A case-control study on platelet reactivity in patients with coronary stent thrombosis

H J Bouman, J W van Werkum, N J Breet, H ten Cate, C M Hackeng, J M ten Berg, H J Bouman, J W van Werkum, N J Breet, H ten Cate, C M Hackeng, J M ten Berg

Abstract

Background: The pathophysiology of stent thrombosis (ST) has evolved from the identification of single causative factors to a complex multifactorial model.

Objectives: The aim of the present study was to investigate whether patients with a history of ST exhibit heightened platelet reactivity to clopidogrel and aspirin.

Patients/methods: Pretreatment and on-treatment platelet reactivity to clopidogrel and aspirin, as well as dual antiplatelet therapy resistance, was determined in 84 patients with a history of definite ST (cases: 41 early ST; 43 late ST) and in 103 control patients with a previously implanted coronary stent but no ST after the index procedure. Platelet function was evaluated with optical aggregometry, the VerifyNow P2Y12 and aspirin assays, the PFA-100 Innovance P2Y* cartridge, the flow cytometric vasodilator-stimulated phosphoprotein assay and urine 11-dehydrothromboxane B(2) measurement before and after the administration of a 600-mg loading dose of clopidogrel and 100 mg of aspirin. The study was registered at ClinicalTrials.gov, number NCT01012544.

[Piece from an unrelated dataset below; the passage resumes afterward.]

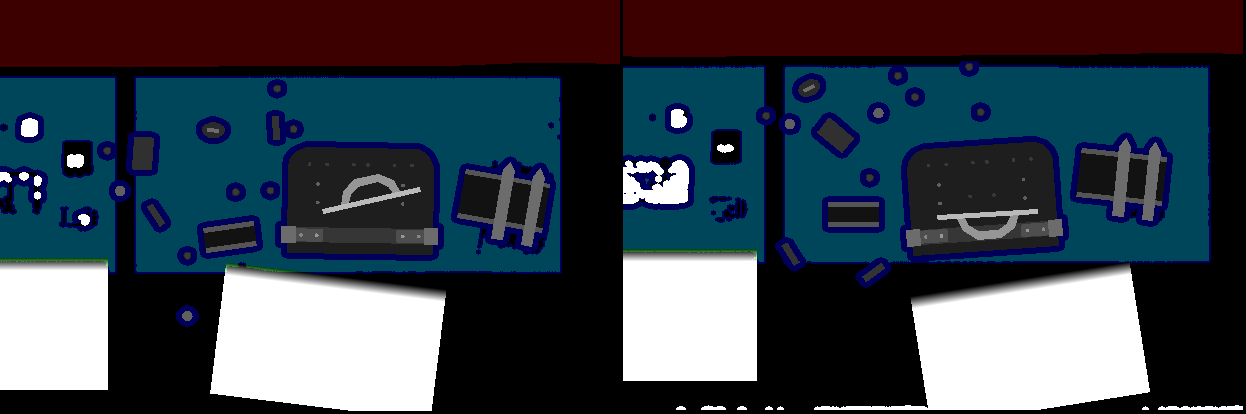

Results: Patients with a history of early ST clearly demonstrated higher on-clopidogrel platelet reactivity than controls. Patients with both early and late ST exhibited heightened on-aspirin platelet reactivity status, and dual antiplatelet therapy resistance was more frequent.

Conclusions: Patients with a history of early ST exhibit a poor response to clopidogrel. Furthermore, both early and late ST are strongly and independently associated with heightened on-aspirin platelet reactivity, and dual antiplatelet therapy resistance is more frequent.

© 2011 International Society on Thrombosis and Haemostasis.